Aide médicale d’état (AME) et protection sociale des personnes en situation irrégulière
Qu’en est-il des personnes qui résident en France mais ne disposent pas d’un titre de séjour en règle ? Celles-ci ne peuvent pas bénéficier de la PUMa dans les mêmes conditions que les autres résidents, puisque la notion de séjour régulier fait partie intégrante des critères d’accès. Pour autant, le système français prévoit un dispositif spécifique : l’Aide Médicale d’État (AME), qui permet aux personnes en situation irrégulière mais vivant en France depuis un certain temps de bénéficier d’une prise en charge de leurs frais de santé.
L’AME s’inscrit dans une logique de santé publique : soigner chacun contribue à protéger l’ensemble de la population. Elle permet la prise en charge à 100 % des soins médicaux et hospitaliers dans la limite des tarifs de la Sécurité sociale, sans avance de frais chez les professionnels et établissements de santé qui acceptent la carte AME. Pour y avoir droit, il faut notamment résider en France de manière ininterrompue depuis au moins trois mois et disposer de ressources inférieures à un certain plafond, proche de celui de la Complémentaire santé solidaire.
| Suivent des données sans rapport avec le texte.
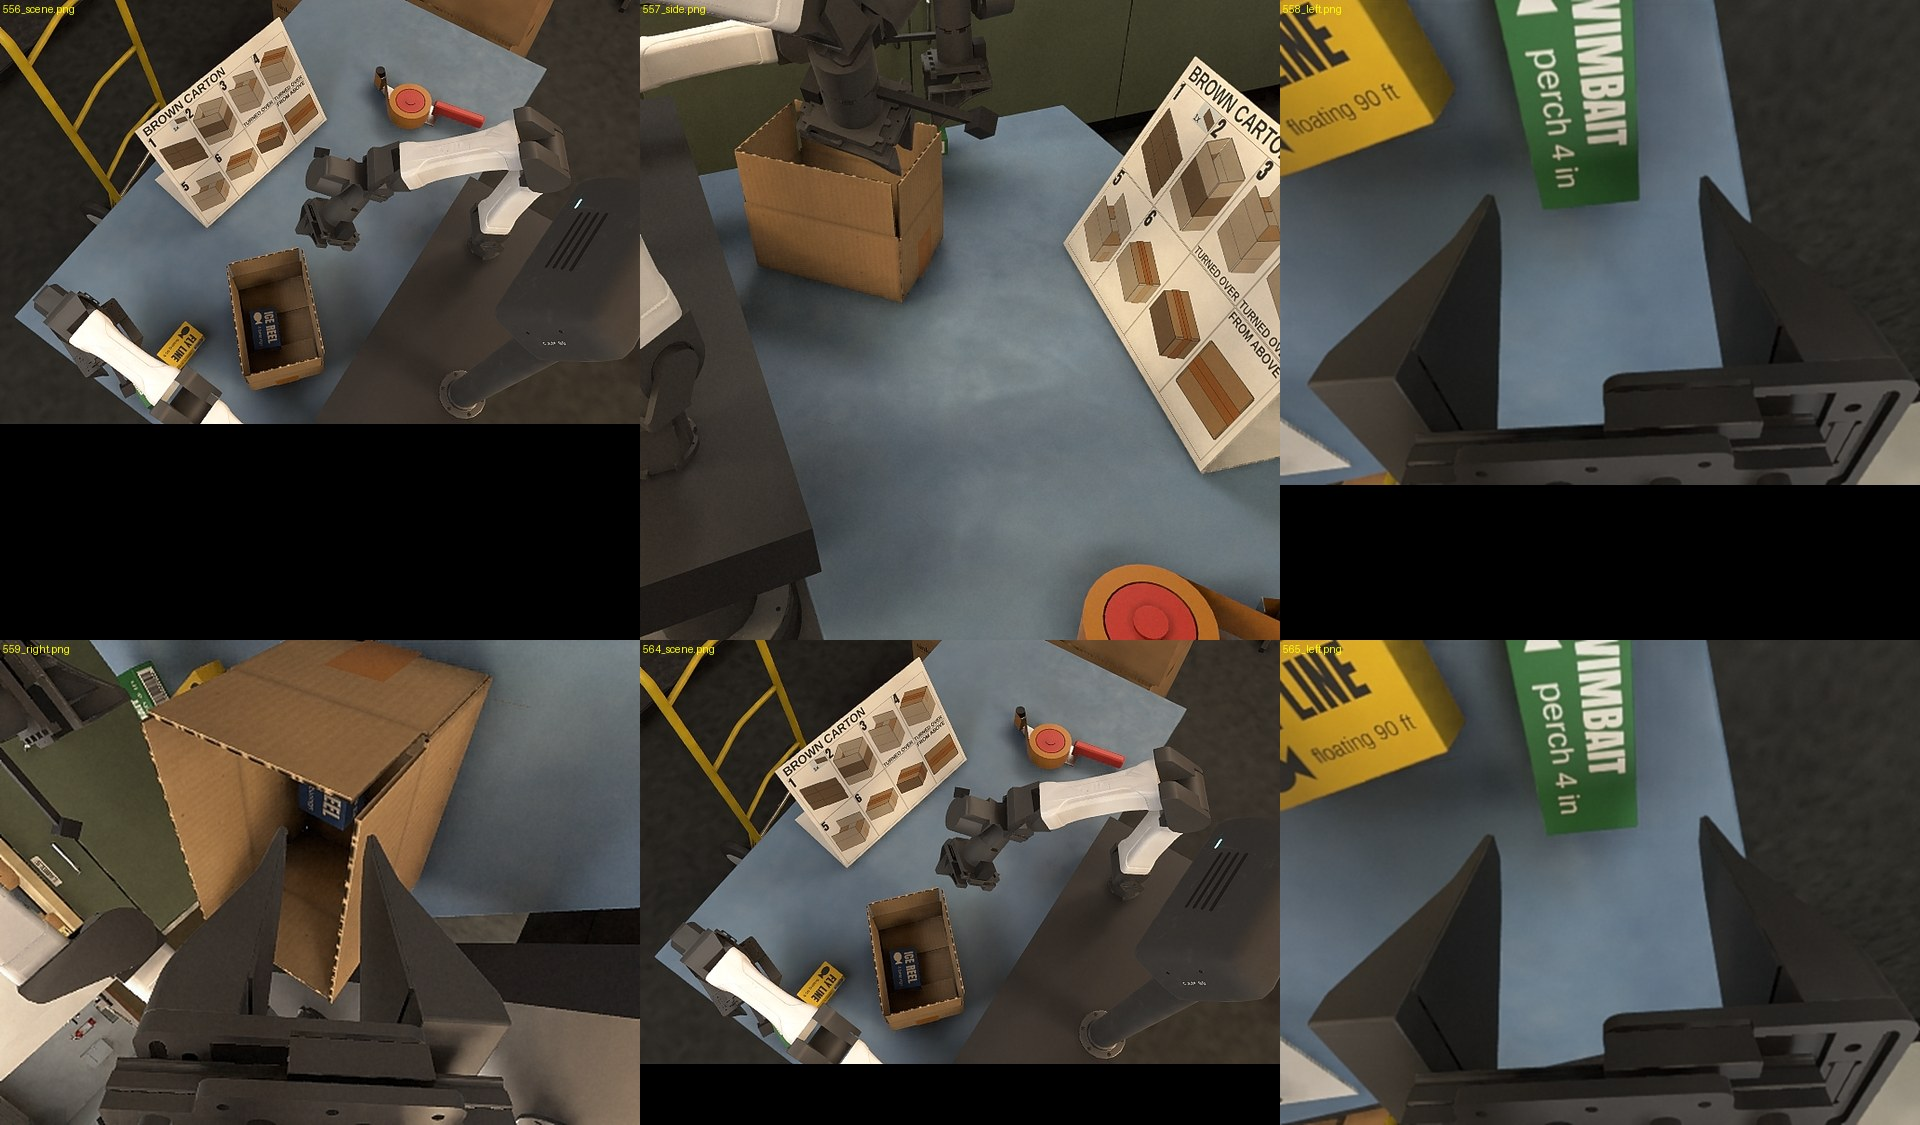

La demande d’AME se fait auprès de la CPAM ou des services sociaux, au moyen d’un formulaire dédié et de justificatifs de présence en France (quittances de loyer, factures, attestations d’hébergement, etc.) ainsi que de ressources. En pratique, de nombreuses associations et structures d’accompagnement (centres communaux d’action sociale, associations caritatives, permanences juridiques) aident les personnes en situation irrégulière à constituer leur dossier. Même si l’AME ne donne pas accès à l’ensemble des prestations (notamment certaines prestations en espèces), elle offre une véritable couverture sociale minimale pour l’accès aux soins essentiels lorsque l’on vit en France sans travailler et sans titre de séjour.